NWA Elections Aren't Simple Any More

Being Right on Babies and Guns is No Longer Enough

Suddenly our politics matter. How much things here at home will change due to this new-found importance just dawned on me.

Electing a Northwest Arkansas state legislator used to be a defiant act of pure principle. The Republican Party was such a minority that electing one of them was more like sending a missionary than a representative. Their task was to go to the Capitol and make converts. We picked them largely on doctrinal purity. To be fair, the same thing could be said of Fayetteville Democrats, although the doctrine sure was different. So you could argue that the purpose of our conservative lawmakers was to make sure the liberal ones didn't get much traction and vice versa.

Sure, I'm exaggerating a bit. Our past delegations usually closed ranks when something mattered to the region. We've sent some fine lawmakers to Little Rock who labored hard and well under the burden of being a minority. They were either in a small partisan minority or the even smaller minority of being liberals from the flagship university's town. Still, there's a point behind my overkill.

Republicans became the majority party almost overnight. The state's political center of gravity shifted to here. Now the Republicans we send can pass a laws. They can steer the state's course, within limits. Even our Democrats can sway things because suddenly the new minority party needs every vote it can get.

The days when a member of our delegation can, for instance, vote for increased school spending, then vote against the taxes to pay for it and watch the tax pass anyway are over. We now set both spending and the taxing policy, or at least weigh heavily in those decisions.

The old, simple tests we used to pick our legislators aren't enough anymore. Everybody who runs as a Republican, for instance, had better have already passed the litmus tests on babies and guns. So, what's the new tests we'll use to pick our candidates? Beats the heck out of me. That's being debated right now. I've heard more policy discussed this primary season than ever, at least in some of the races. And I've covered elections up here since 1998.

Sure, there's still a lot of holier-than-thou talk on the wedge issues. It used to be just mouthing that taxes need to be cut, for instance. Now, there's at least some talk of what taxes should be cut and when. I also haven't heard the old shibboleth of Northwest Arkansas being the state's "economic engine" very much. Before, the supposed cure of all the state's problems was to further enrich this part of it.

These nuances may seem slight now, but expect them to widen into real differences. We have more candidates to choose from. We have seven primary races for the state House in Benton and Washington counties. Three of those are challenges to incumbents. We haven't had this many primaries since 2002, when we had eight. Now that being a Republican lawmaker in Little Rock is a thing to be desired, a candidate has to give people a reason to choose him.

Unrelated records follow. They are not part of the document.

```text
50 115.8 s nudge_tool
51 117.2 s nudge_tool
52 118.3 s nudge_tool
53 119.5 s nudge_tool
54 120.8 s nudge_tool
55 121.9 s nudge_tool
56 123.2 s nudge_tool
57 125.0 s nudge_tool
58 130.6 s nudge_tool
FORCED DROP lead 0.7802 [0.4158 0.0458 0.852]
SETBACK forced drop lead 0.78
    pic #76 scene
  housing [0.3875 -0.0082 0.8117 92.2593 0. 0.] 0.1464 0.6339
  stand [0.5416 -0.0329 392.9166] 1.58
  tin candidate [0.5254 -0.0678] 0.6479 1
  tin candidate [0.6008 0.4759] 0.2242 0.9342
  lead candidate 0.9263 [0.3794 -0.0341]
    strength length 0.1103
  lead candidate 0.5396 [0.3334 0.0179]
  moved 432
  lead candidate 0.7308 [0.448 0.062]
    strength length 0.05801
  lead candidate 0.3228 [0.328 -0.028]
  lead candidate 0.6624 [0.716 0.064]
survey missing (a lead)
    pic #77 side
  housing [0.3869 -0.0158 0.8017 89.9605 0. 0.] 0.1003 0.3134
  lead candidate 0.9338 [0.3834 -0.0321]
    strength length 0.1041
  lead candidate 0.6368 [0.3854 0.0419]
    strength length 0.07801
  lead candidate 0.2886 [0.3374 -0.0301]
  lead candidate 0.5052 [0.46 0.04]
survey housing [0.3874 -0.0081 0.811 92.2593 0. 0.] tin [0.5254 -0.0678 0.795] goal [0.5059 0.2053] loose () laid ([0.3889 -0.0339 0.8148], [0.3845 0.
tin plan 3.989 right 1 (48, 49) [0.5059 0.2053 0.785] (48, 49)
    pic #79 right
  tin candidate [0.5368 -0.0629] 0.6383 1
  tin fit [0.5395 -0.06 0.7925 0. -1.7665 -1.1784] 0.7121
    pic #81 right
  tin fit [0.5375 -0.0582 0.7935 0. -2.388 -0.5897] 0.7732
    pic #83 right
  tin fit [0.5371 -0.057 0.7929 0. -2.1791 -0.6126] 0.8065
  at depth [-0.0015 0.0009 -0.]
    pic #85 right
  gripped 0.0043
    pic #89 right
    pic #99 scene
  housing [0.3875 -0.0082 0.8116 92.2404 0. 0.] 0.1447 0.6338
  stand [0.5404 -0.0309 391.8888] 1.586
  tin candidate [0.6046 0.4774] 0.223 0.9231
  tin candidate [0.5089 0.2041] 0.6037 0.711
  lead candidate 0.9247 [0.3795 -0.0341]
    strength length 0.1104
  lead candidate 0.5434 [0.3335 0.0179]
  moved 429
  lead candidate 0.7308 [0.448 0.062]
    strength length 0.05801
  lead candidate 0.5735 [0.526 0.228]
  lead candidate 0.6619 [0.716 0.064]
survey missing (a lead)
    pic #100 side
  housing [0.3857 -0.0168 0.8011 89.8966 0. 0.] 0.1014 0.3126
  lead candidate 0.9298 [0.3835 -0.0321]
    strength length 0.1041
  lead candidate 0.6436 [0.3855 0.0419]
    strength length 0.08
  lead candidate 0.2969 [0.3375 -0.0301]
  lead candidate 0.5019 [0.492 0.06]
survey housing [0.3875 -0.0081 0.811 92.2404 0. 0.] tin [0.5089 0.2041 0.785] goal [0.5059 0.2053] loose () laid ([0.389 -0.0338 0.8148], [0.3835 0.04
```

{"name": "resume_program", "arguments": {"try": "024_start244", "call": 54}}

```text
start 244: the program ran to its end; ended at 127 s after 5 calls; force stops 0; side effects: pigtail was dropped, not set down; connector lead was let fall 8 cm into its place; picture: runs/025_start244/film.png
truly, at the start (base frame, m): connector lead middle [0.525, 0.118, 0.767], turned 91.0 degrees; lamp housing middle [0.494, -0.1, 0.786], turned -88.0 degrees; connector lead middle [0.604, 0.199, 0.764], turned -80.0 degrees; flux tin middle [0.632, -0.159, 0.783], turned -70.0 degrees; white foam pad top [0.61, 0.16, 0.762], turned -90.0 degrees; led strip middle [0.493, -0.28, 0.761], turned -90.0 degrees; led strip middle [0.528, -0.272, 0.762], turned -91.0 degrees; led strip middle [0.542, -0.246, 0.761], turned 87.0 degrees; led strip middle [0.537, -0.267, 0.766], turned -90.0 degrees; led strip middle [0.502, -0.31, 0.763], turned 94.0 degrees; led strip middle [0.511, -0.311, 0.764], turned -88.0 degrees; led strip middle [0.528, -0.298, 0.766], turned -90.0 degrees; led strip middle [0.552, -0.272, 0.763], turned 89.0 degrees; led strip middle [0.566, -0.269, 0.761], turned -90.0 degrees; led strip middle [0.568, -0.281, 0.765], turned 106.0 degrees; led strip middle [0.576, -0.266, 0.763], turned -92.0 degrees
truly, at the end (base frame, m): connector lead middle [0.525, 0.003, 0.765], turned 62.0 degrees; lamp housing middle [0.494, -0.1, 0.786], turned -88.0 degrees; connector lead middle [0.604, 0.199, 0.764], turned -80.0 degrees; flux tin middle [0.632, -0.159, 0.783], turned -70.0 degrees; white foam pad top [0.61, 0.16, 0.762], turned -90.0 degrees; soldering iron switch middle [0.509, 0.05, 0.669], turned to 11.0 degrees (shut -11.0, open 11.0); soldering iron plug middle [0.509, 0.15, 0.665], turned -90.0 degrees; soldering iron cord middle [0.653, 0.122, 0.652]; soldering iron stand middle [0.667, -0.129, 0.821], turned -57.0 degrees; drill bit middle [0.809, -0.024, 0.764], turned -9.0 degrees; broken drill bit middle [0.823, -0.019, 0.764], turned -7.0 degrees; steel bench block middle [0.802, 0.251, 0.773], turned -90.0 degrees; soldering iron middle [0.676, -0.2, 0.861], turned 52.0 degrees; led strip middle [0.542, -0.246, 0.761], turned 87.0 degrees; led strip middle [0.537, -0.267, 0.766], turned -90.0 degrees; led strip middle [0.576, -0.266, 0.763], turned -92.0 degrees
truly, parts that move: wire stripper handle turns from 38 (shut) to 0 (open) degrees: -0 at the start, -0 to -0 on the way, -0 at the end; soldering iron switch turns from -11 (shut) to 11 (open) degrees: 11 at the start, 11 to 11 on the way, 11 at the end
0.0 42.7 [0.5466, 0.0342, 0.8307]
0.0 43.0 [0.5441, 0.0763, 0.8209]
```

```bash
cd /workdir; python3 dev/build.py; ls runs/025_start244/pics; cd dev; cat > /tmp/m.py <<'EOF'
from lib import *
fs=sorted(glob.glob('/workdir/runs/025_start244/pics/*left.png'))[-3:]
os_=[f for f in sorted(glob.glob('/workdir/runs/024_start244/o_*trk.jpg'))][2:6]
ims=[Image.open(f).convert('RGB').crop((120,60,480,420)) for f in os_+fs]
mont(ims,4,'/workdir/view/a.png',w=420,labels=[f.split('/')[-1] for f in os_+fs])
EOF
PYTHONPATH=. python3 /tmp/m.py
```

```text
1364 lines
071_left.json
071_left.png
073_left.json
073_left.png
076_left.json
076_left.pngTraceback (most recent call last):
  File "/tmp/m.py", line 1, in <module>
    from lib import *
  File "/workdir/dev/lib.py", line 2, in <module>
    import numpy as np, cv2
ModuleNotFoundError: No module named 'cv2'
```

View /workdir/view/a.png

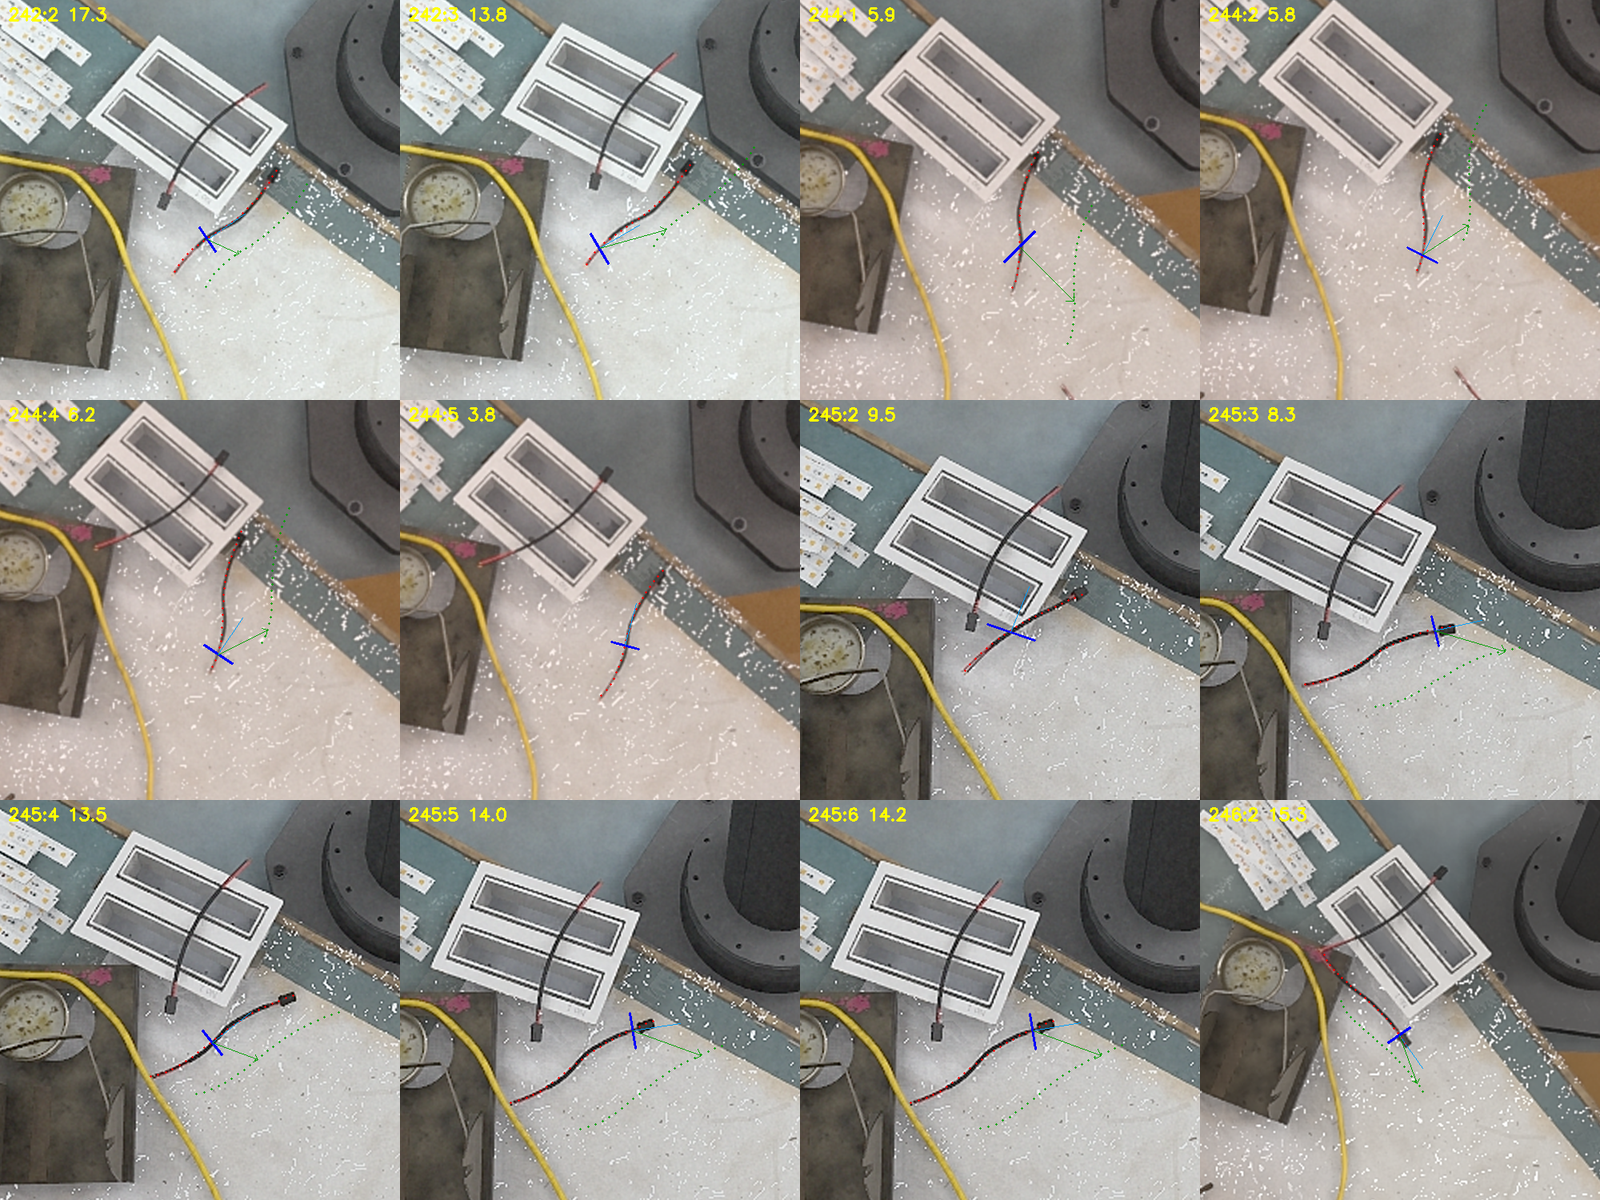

Oh, and we're more popular to statewide politicians, too. At least four candidates for statewide office came to Northwest Arkansas on Tuesday. Then a candidate for Congress came to Madison County on Thursday night. Don't expect that sort of thing to slow up. Sen. Mark Pryor was in Fayetteville on Tuesday. So was his opponent, Rep. Tom Cotton. So was lieutenant governor's candidate Tim Griffin and state treasurer's candidate Dennis Milligan. James Lee Witt, a 4th Congressional District candidate, came to Huntsville on Thursday.

A newly crowned Miss Arkansas who'd won the lottery the same night wouldn't be more popular than we are.

I don't know if this region will keep its unity now that we have decisions to make. There was a lot of fear of partisan bickering between the state's Republicans and Democrats when party balance shifted. So far, I've seen more bickering within the Republican Party than between the the GOP and the Dems.

Old GOP certainties are gone. Before, a credible Northwest Arkansas candidate would win any statewide Republican primary. Now, the one place where the endless debate over "private option" health care plan still matters is the Republican primary. Will that issue cost Rep. Duncan Baird, R-Lowell, his race against Milligan? I don't know.

Things are a lot more interesting than they used to be. They weren't exactly boring before.